On the Importance of Telling and Hearing Our Very Own Stories

The guiding questions for our oral history unit

Soon — very soon — my students will be authors of a book. A real, published, four-cornered, many-paged book with a cover, a table of contents, and yes, even a signing party. The brilliant people at Chapter 510 and the Department of Make Believe, a chapter of the national 826 Valencia writing mentorship program, have worked with some of my students on revising, digging deeper into, and polishing the oral histories they wrote this fall. This autumn, all of our 10th graders focused on how we can learn about the world from our families, and how our families can teach us about the world. They chose a family member to interview about their experience migrating to Oakland, or living in Oakland, or living wherever they lived before Oakland.

Students read one of these books before we started collecting their family’s oral histories. What an astouding literary time to be a teacher.

The results are beautiful, which is why, when the brilliant people at Chapter 510 asked my partner teacher and me to write an introduction and preface to the collection, I balked, I hemmed, I hawed, and I did some of the most skillful procrastination of my adult life.

 

I am publishing this introduction here, because I think I said something here that I actually mean: that our stories are important, and at this moment in time — this terrifying moment in our history — our stories just might sustain us while we plot, plan, and act on changing this terror into something more humane.

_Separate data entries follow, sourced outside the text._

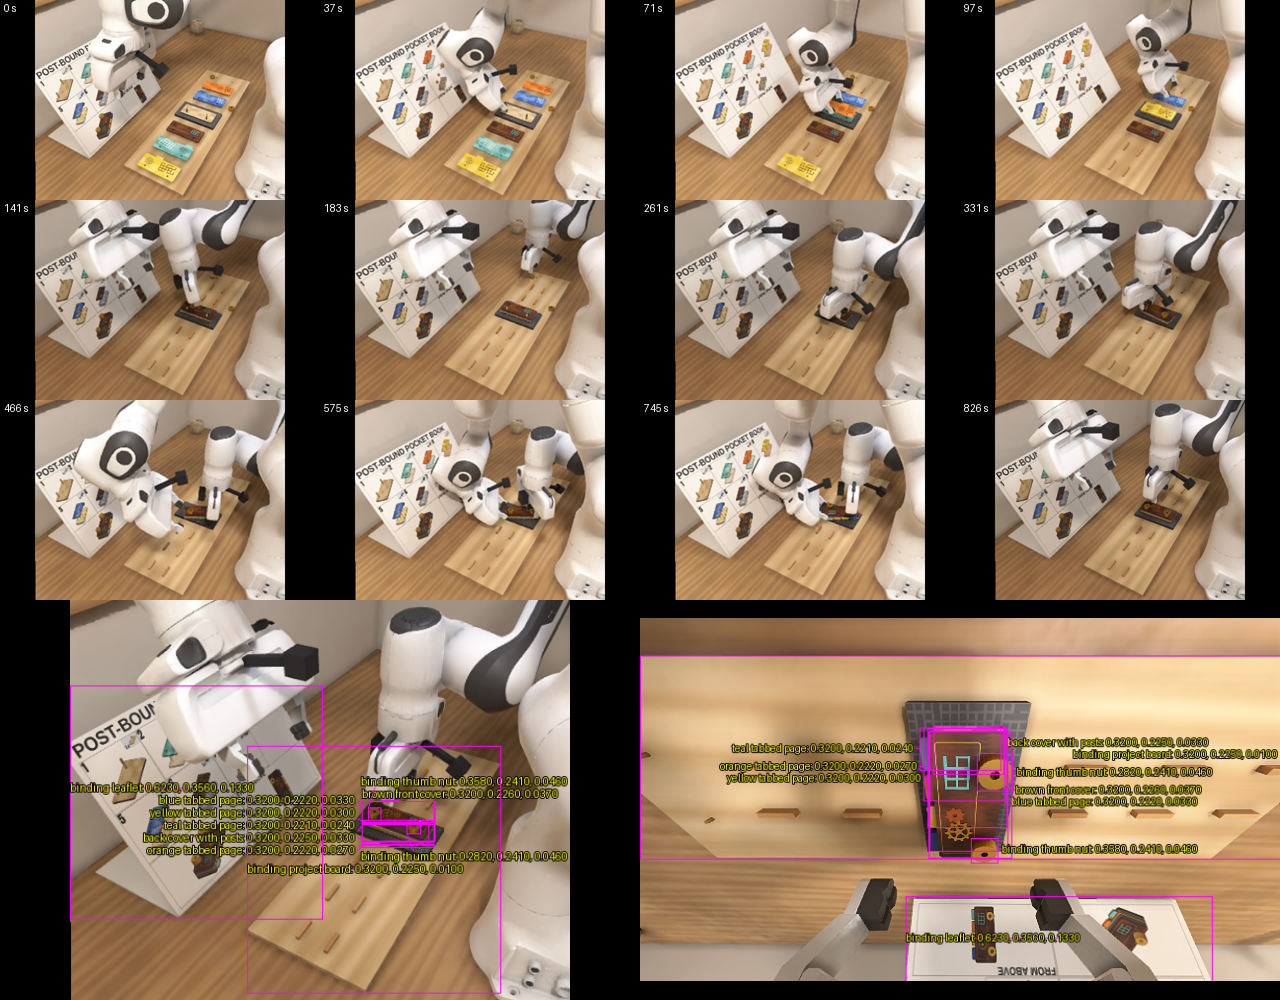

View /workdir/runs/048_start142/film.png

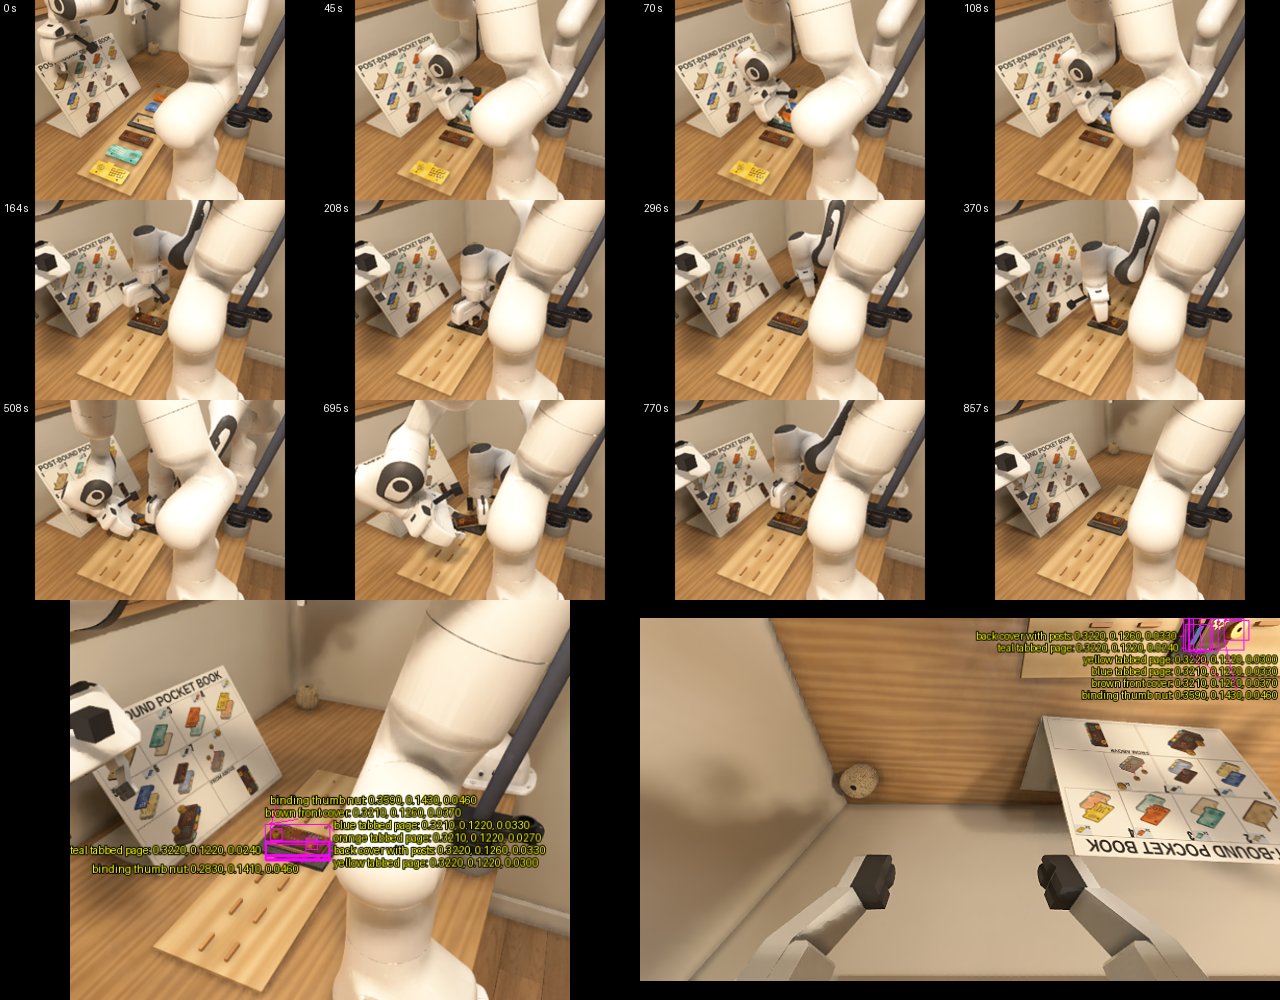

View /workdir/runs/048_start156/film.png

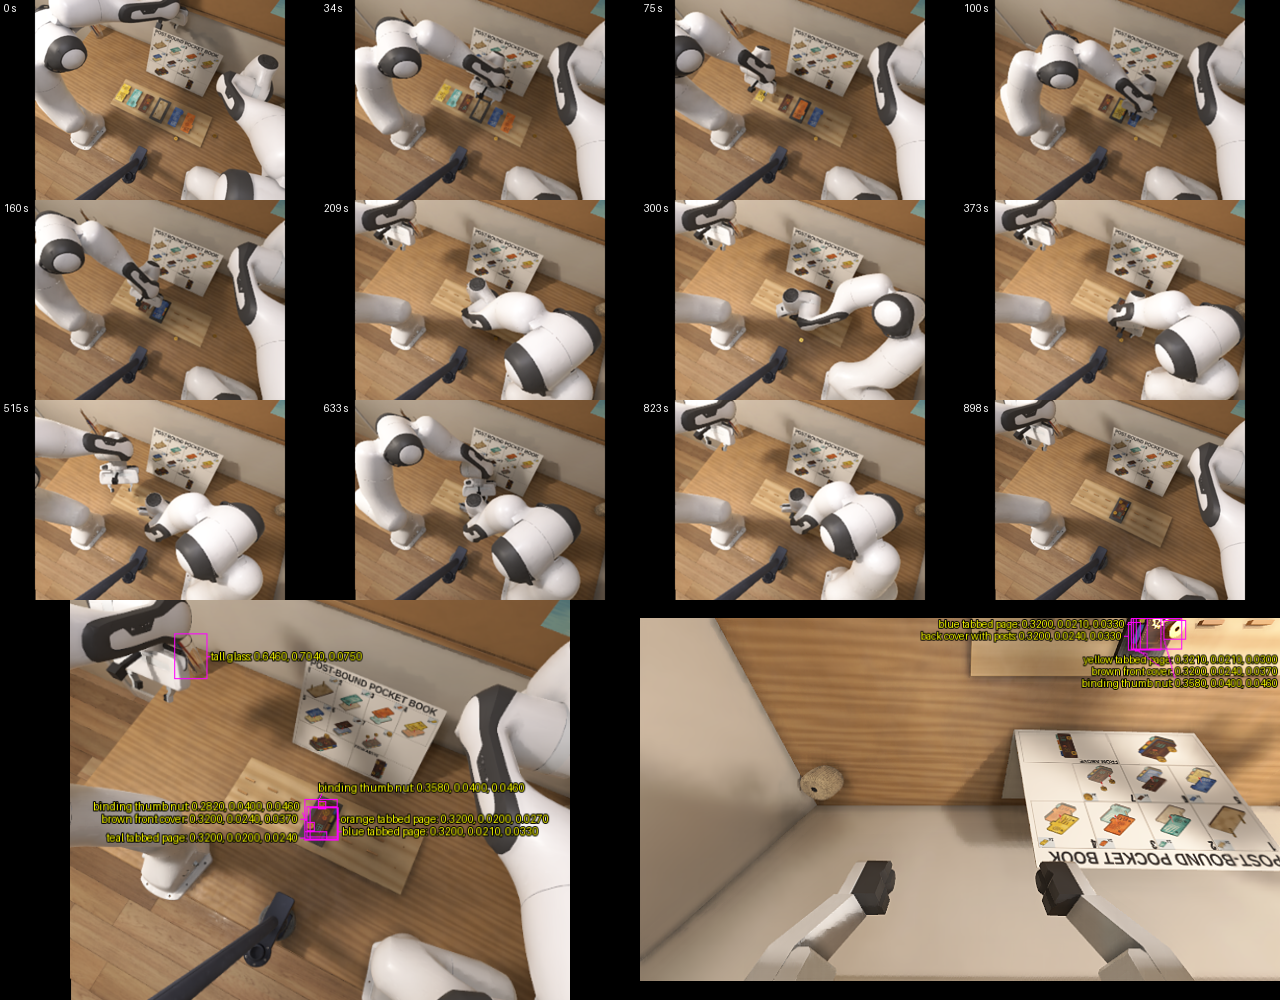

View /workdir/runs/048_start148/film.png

Whenever we are on a long car ride, my two sons will often ask me, “Mom, tell me a story!”  When I ask about what, they will always say, “From your childhood!” Usually, I am flummoxed. I freeze. In my mind, my childhood was mundane and dull, unworthy of sharing, filled with a near-constant runny nose, tummy aches and an overwhelming shyness and a general family security that kept me from collecting the stories that I think the boys want to hear. There was nothing noteworthy about my childhood, I tell them. Nothing exciting! Let’s read a book aloud! But the boys, they insist.

So I search the dustiness of my brain and try to find some stories more interesting than paint drying: the time I told the babysitter that a frozen rag was beef jerky. The time my hippy aunt took me to my grandparents’ basement and taught me, complete with drawings and charts on the blackboard we would play school on, about how eating meat was completely unethical. How my mom, a high school theatre teacher, would pick us up from school and take my sister and me to play rehearsals, where we would sit in the front row, learn all the lines, and then go play in the prop room with the swords and old-timey phones. The panic and lasting shame I felt when I blanked during a 7th grade poetry contest. The time my sister purposely gave me chicken pox because I was being a big jerk. Boring stuff, I tell the boys. “Tell another one!” they insist. Again, I am flummoxed, certain I’ve bored them enough. Can we maybe turn on the radio, or play “I Spy?” I plead.  The boys, they are transfixed. They insist. Telling my children the stories of my life is not easy; it pries me open in ways that makes me uncomfortable, and I think, to my dismay, that this discomfort is somehow important. Being human is hard, I think, and the boys are looking for different paths and bridges and stumbles that I took to navigate this journey. So I dig further.

When we introduced the oral history project to our students, some were excited, but most were skeptical. “I know everything about my mom’s history,” some said. More said, “I don’t know anything about my family’s history. I’m not sure there’s anything there.” In the process of researching and writing our oral histories, both the I-Know-Everything’s and the There’s-Nothing-There’s were happily, and sometimes shockingly, proven wrong. They learned about how history affects real people. They learned about wars in Central America, Southeast Asia and the Middle East that led people to flee homelands, poverty of the kind our students happily have not experienced, migration that took both emotional and physical tolls. They also learned about their elders’ emotional landscapes, about how a life requires that you contain both great joy and tremendous sorrow, and despite the worlds you hold within you, the dishes have to be done, the kids need to get to school, and work, it must be done.

As parents, we often think our stories are not exceptional, or not important, and very often, simply not worth telling. This is untrue. We need to tell our stories, and we need our children to hear our stories. These stories belong in car rides, at the dinner table, on walks to the laundromat, and most definitely, they belong in school.  At this present, terrible, historical moment, our students’ stories are far more often vilified than lionized, and this may give rise to silence, and not the amplification of the stories of migrants, of refugees, of the disenfranchised. Read these stories, though, and try to find a villain; you won’t find a one. You will find a dozen heroes and sheroes, whose stories belong front and center in our history classes, in our policy-making, and in our children’s and student’s consciousness, as they do the real work of creating and understanding what it is to be human.